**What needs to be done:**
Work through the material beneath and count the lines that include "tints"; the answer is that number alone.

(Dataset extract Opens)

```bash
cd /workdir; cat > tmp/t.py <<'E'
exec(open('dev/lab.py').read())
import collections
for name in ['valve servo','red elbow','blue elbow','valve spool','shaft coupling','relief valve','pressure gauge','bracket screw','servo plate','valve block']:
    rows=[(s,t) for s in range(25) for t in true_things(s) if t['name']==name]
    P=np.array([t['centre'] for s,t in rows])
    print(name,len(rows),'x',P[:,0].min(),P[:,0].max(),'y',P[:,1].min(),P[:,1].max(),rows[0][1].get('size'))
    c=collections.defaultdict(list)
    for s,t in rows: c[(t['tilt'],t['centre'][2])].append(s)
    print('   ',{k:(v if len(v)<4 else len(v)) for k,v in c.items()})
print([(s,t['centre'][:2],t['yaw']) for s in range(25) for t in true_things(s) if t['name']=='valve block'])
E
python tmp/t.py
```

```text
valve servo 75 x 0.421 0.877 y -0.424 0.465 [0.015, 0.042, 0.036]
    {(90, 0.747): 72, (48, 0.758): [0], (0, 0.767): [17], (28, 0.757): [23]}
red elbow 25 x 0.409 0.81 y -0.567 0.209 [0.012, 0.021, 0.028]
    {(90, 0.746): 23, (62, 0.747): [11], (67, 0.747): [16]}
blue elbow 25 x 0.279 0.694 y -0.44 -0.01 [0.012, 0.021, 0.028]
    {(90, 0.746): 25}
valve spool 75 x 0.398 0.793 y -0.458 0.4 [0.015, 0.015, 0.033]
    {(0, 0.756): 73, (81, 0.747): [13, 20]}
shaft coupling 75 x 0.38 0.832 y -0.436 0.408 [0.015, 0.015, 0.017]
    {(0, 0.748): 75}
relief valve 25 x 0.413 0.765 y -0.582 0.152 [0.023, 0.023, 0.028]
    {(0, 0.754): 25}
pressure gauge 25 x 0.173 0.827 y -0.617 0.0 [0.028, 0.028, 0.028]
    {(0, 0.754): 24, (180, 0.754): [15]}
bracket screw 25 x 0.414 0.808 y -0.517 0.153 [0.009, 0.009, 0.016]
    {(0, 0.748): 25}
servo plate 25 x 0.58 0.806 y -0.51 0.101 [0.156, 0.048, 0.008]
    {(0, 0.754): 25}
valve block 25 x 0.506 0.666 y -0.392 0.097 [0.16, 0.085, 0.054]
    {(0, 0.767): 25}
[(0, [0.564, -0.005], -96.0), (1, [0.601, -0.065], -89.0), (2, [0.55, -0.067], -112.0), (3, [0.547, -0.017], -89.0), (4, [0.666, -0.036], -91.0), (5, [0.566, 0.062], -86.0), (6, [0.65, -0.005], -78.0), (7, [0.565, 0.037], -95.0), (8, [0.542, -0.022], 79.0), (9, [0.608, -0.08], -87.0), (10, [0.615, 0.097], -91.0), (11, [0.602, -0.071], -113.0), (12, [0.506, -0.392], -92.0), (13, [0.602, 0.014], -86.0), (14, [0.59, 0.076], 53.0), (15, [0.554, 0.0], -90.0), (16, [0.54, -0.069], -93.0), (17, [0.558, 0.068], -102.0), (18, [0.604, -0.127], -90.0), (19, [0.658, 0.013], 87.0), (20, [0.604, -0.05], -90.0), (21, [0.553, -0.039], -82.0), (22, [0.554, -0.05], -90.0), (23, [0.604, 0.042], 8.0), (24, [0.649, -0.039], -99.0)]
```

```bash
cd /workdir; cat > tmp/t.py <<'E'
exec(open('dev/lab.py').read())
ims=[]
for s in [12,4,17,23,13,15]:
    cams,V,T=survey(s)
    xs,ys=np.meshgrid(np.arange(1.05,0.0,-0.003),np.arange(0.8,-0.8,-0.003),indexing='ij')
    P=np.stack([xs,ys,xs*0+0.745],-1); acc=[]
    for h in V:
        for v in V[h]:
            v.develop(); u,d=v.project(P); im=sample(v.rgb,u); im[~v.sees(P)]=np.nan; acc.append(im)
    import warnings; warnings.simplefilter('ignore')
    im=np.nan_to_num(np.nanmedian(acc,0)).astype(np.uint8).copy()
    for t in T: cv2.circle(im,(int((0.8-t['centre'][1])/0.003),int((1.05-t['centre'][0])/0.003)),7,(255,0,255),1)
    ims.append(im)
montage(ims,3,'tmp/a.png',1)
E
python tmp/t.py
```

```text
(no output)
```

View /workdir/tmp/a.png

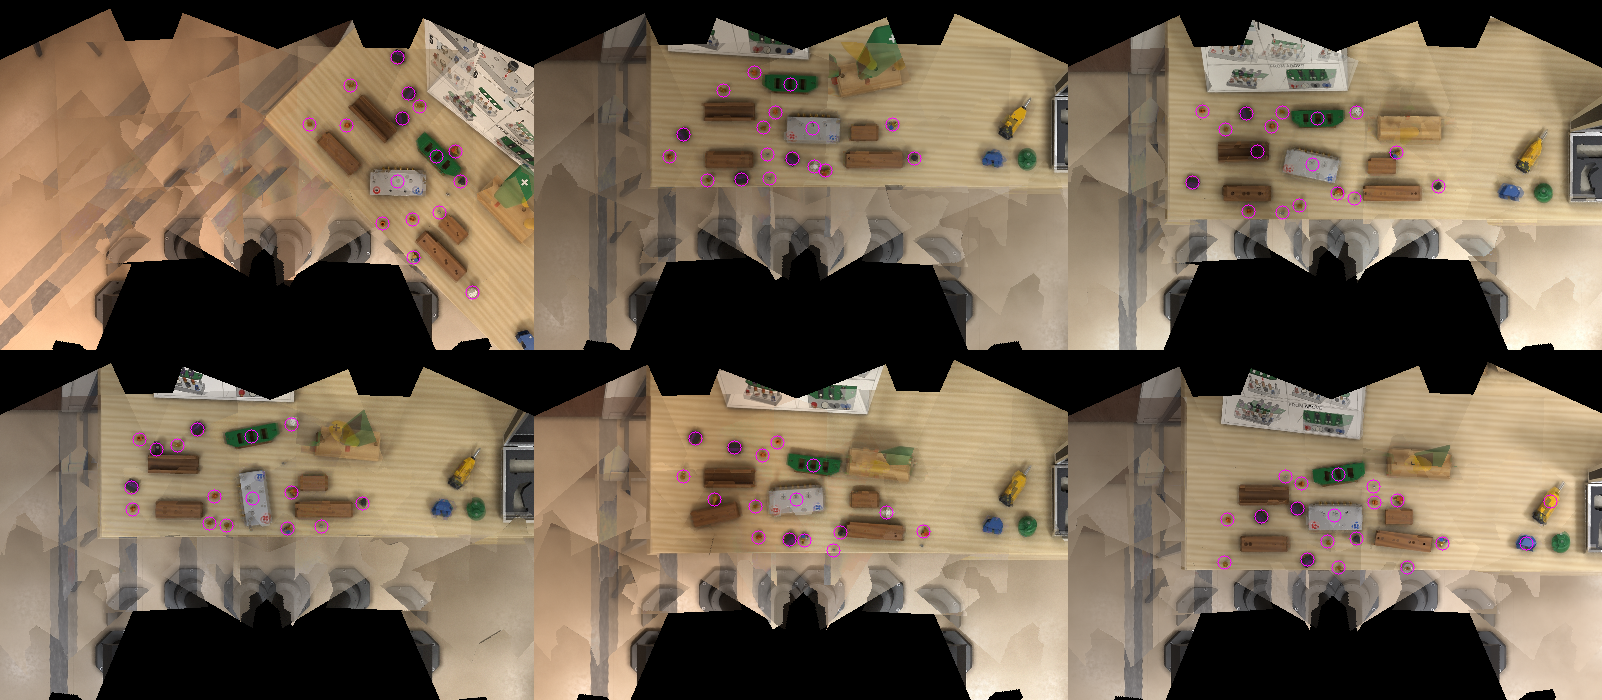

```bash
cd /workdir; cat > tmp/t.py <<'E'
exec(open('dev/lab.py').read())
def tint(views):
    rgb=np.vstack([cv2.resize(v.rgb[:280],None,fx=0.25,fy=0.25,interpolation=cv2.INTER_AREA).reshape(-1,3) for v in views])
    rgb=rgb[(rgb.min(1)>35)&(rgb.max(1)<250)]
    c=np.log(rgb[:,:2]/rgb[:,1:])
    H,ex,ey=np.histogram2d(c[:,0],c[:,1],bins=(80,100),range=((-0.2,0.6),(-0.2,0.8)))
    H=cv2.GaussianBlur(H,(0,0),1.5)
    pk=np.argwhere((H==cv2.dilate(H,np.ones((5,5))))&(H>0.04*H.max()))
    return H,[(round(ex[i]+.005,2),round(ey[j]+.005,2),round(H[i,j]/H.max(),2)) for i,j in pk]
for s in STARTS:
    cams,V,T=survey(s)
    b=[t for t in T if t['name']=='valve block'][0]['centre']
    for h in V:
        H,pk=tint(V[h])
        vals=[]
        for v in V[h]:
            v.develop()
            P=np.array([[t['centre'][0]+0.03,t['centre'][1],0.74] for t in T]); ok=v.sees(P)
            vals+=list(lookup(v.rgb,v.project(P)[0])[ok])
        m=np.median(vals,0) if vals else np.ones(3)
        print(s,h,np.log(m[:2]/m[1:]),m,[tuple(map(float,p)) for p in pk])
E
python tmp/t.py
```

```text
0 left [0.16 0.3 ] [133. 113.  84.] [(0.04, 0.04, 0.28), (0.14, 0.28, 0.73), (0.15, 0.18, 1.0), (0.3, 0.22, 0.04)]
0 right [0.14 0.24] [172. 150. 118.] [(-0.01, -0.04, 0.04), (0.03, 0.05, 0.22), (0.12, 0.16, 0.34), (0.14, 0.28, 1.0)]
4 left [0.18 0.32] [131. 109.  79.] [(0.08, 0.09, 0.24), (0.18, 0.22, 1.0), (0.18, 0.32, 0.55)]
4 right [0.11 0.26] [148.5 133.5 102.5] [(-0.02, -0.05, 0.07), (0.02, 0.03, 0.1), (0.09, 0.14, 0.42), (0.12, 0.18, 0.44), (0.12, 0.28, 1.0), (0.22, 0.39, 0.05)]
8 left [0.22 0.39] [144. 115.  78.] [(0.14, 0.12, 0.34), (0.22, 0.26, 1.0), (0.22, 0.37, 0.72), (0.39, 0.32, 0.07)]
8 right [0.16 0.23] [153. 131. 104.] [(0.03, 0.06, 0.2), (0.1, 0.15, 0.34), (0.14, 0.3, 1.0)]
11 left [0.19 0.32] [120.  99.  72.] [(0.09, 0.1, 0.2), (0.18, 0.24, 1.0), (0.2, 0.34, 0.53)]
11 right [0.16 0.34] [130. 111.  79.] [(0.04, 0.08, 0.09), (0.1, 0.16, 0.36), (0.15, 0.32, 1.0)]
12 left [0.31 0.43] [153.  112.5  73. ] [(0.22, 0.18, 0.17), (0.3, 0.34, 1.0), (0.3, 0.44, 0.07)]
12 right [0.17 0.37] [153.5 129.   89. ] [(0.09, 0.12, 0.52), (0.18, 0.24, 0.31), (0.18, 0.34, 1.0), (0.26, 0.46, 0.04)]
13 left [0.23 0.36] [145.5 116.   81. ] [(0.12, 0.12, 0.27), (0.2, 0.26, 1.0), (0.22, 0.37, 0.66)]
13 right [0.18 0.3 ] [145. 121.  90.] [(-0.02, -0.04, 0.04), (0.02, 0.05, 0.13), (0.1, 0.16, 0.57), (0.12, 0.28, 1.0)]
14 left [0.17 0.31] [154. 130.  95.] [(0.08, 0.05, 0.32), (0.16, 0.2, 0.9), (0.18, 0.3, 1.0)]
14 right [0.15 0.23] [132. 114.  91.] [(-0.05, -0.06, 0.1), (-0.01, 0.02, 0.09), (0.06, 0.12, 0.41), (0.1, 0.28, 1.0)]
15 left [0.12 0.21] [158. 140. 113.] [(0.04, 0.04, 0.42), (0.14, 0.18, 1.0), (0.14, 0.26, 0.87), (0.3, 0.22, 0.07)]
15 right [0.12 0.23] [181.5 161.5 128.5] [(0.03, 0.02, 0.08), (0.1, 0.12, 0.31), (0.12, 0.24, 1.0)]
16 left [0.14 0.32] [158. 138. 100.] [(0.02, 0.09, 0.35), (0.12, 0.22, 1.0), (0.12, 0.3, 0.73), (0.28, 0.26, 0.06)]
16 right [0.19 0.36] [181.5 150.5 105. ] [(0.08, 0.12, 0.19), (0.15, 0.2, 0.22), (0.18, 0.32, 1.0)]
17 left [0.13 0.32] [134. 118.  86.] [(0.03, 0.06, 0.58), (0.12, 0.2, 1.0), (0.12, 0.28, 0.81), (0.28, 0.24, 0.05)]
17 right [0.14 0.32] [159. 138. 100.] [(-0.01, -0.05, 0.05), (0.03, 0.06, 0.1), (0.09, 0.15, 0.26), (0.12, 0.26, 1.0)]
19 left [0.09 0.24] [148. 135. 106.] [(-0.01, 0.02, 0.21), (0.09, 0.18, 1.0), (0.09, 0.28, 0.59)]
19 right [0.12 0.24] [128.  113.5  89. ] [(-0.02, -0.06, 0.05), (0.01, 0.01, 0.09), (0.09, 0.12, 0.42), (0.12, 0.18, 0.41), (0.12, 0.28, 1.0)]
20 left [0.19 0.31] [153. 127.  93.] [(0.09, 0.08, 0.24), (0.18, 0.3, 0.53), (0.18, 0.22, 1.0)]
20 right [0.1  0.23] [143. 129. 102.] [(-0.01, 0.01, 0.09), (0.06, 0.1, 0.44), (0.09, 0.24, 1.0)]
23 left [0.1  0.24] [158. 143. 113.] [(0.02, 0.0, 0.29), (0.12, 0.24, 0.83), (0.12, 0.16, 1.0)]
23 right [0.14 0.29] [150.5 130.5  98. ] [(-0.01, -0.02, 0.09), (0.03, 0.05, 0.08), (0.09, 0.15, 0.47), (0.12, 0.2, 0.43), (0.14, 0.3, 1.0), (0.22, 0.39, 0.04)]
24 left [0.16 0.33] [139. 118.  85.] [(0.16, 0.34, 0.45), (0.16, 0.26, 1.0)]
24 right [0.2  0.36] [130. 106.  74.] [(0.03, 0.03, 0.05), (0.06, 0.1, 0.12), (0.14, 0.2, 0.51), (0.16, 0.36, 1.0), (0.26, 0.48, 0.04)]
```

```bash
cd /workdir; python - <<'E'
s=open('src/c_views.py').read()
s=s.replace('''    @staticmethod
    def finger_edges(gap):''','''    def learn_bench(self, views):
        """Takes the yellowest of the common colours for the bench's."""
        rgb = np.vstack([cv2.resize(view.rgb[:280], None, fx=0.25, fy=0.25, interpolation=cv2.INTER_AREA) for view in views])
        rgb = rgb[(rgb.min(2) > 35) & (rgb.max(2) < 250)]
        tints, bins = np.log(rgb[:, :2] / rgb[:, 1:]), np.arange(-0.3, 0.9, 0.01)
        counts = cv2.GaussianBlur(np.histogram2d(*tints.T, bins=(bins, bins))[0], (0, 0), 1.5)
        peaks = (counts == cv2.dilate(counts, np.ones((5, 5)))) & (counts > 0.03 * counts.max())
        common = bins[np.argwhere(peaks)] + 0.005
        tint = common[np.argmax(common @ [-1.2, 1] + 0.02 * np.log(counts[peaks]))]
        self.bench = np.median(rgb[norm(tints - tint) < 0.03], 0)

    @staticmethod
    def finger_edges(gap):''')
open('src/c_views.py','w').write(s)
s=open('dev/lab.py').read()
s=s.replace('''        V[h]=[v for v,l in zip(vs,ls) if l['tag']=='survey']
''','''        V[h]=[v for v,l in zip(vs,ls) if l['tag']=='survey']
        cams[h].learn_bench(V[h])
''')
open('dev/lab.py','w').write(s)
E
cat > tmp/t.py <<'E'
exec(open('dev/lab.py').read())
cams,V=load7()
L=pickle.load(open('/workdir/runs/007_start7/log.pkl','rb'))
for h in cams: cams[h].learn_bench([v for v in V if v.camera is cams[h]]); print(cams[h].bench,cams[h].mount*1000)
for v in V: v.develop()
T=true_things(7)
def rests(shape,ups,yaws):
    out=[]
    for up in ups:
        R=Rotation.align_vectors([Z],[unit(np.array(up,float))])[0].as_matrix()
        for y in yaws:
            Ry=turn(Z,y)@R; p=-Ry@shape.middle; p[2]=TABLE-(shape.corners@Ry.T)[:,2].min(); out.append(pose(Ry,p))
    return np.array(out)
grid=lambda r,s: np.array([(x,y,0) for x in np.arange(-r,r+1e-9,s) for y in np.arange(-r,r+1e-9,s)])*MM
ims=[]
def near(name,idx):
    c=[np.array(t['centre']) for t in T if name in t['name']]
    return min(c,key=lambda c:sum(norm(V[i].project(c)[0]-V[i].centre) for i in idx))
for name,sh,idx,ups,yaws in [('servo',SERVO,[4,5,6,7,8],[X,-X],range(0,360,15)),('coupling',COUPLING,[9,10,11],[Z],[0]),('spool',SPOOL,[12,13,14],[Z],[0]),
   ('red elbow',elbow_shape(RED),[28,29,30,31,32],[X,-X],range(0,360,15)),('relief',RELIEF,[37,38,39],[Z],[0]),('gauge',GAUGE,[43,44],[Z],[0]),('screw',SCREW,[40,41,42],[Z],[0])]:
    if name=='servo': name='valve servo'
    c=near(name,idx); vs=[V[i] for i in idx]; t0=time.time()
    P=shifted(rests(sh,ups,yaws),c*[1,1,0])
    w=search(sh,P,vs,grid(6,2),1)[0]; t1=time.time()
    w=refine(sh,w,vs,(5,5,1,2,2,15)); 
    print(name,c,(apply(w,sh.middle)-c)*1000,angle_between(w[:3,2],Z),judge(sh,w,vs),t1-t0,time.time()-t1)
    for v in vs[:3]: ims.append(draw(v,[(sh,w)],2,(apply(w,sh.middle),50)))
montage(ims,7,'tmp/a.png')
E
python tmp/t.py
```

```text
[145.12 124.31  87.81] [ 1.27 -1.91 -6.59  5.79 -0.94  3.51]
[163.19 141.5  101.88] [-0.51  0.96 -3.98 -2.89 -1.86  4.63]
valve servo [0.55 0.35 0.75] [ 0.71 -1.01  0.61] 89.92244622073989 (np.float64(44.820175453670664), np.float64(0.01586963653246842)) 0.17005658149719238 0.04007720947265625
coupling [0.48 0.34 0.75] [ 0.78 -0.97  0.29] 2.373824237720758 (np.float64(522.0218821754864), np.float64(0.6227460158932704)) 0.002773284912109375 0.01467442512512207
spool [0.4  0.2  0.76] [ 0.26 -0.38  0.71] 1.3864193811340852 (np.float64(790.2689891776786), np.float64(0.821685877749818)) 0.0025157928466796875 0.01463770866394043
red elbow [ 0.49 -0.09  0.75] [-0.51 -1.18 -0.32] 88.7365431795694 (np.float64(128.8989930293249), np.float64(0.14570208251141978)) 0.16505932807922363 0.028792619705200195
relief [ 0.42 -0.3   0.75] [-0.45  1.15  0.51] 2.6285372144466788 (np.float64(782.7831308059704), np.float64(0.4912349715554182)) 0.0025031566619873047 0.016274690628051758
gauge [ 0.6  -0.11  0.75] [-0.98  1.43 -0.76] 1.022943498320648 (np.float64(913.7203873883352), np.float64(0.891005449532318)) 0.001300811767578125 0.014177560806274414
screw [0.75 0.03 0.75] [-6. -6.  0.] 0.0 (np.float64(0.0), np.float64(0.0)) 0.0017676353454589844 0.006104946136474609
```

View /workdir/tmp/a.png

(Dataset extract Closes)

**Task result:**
3